1974 IMO Problems/Problem 2

In the triangle ABC; prove that there is a point D on side AB such that CD is the geometric mean of AD and DB if and only if $\sin{A}\sin{B} \leq \sin^2 (\frac{C}{2})$ .

Solution

Since this is an "if and only if" statement, we will prove it in two parts.

Before we begin, note a few basic but important facts.

1. When two variables $x$ and $y$ are restricted by an equation $x+y=k$ for some constant $k$ , the maximum of their product occurs when $x=y=\frac{k}{2}$ .
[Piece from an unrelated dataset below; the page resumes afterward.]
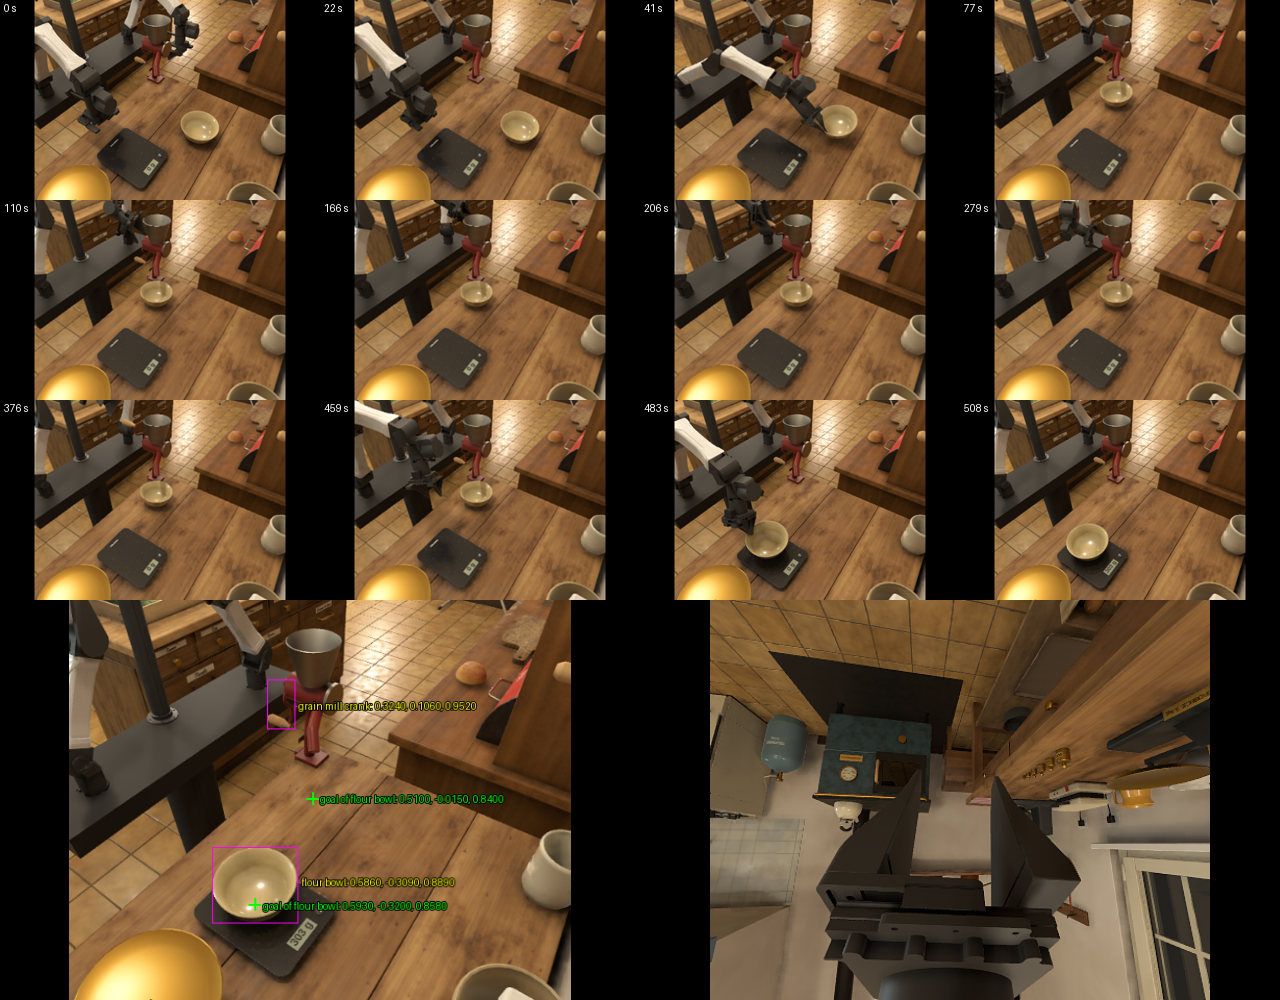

2. The triangle inequality states that for a triangle with sides $a$ , $b$ , and $c$ fulfills $a + b > c$ , meaning that $a > \frac{c}{2}$ or $b > \frac{c}{2}$ , which is equivalent to saying that $a$ and $b$ both cannot be less than or equal to $\frac{c}{2}$ .

3. As point D moves along the base of the side AB, the locus of points where C can exist fills in a semicircle because C must be a distance $\sqrt{(AD)(DB)} = \sqrt{(\frac{AB}{2}-k)(\frac{AB}{2}+k)} = \sqrt{(\frac{AB}{2})^2-k^2}$

Part 1: If $\sin{A}\sin{B} \leq \sin^2{\frac{C}{2}}$ , then such a point D exists.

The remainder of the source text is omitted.